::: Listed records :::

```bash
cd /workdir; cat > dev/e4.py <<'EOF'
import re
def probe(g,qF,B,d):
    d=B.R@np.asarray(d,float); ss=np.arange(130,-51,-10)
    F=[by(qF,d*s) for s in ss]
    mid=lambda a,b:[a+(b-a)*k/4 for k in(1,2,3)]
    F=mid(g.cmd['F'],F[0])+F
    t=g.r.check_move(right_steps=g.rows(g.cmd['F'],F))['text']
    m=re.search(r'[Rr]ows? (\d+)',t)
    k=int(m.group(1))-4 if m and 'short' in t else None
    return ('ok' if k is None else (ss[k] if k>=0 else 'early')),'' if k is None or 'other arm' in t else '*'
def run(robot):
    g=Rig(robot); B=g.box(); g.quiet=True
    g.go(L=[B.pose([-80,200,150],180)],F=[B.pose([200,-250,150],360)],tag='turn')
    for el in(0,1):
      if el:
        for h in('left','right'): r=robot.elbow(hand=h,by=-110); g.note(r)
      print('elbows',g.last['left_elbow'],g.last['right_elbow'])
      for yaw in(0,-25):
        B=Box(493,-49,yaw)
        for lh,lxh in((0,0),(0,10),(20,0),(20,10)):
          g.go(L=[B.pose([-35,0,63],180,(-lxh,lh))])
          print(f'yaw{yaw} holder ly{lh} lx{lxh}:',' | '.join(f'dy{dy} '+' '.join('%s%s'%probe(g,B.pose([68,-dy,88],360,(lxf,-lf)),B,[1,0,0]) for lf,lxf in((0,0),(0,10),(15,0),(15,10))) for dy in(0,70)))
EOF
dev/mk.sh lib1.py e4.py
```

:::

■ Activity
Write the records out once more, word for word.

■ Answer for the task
```bash
cd /workdir; cat > dev/e4.py <<'EOF'
import re
def probe(g,qF,B,d):
    d=B.R@np.asarray(d,float); ss=np.arange(130,-51,-10)
    F=[by(qF,d*s) for s in ss]
    mid=lambda a,b:[a+(b-a)*k/4 for k in(1,2,3)]
    F=mid(g.cmd['F'],F[0])+F
    t=g.r.check_move(right_steps=g.rows(g.cmd['F'],F))['text']
    m=re.search(r'[Rr]ows? (\d+)',t)
    k=int(m.group(1))-4 if m and 'short' in t else None
    return ('ok' if k is None else (ss[k] if k>=0 else 'early')),'' if k is None or 'other arm' in t else '*'
def run(robot):
    g=Rig(robot); B=g.box(); g.quiet=True
    g.go(L=[B.pose([-80,200,150],180)],F=[B.pose([200,-250,150],360)],tag='turn')
    for el in(0,1):
      if el:
        for h in('left','right'): r=robot.elbow(hand=h,by=-110); g.note(r)
      print('elbows',g.last['left_elbow'],g.last['right_elbow'])
      for yaw in(0,-25):
        B=Box(493,-49,yaw)
        for lh,lxh in((0,0),(0,10),(20,0),(20,10)):
          g.go(L=[B.pose([-35,0,63],180,(-lxh,lh))])
          print(f'yaw{yaw} holder ly{lh} lx{lxh}:',' | '.join(f'dy{dy} '+' '.join('%s%s'%probe(g,B.pose([68,-dy,88],360,(lxf,-lf)),B,[1,0,0]) for lf,lxf in((0,0),(0,10),(15,0),(15,10))) for dy in(0,70)))
EOF
dev/mk.sh lib1.py e4.py
```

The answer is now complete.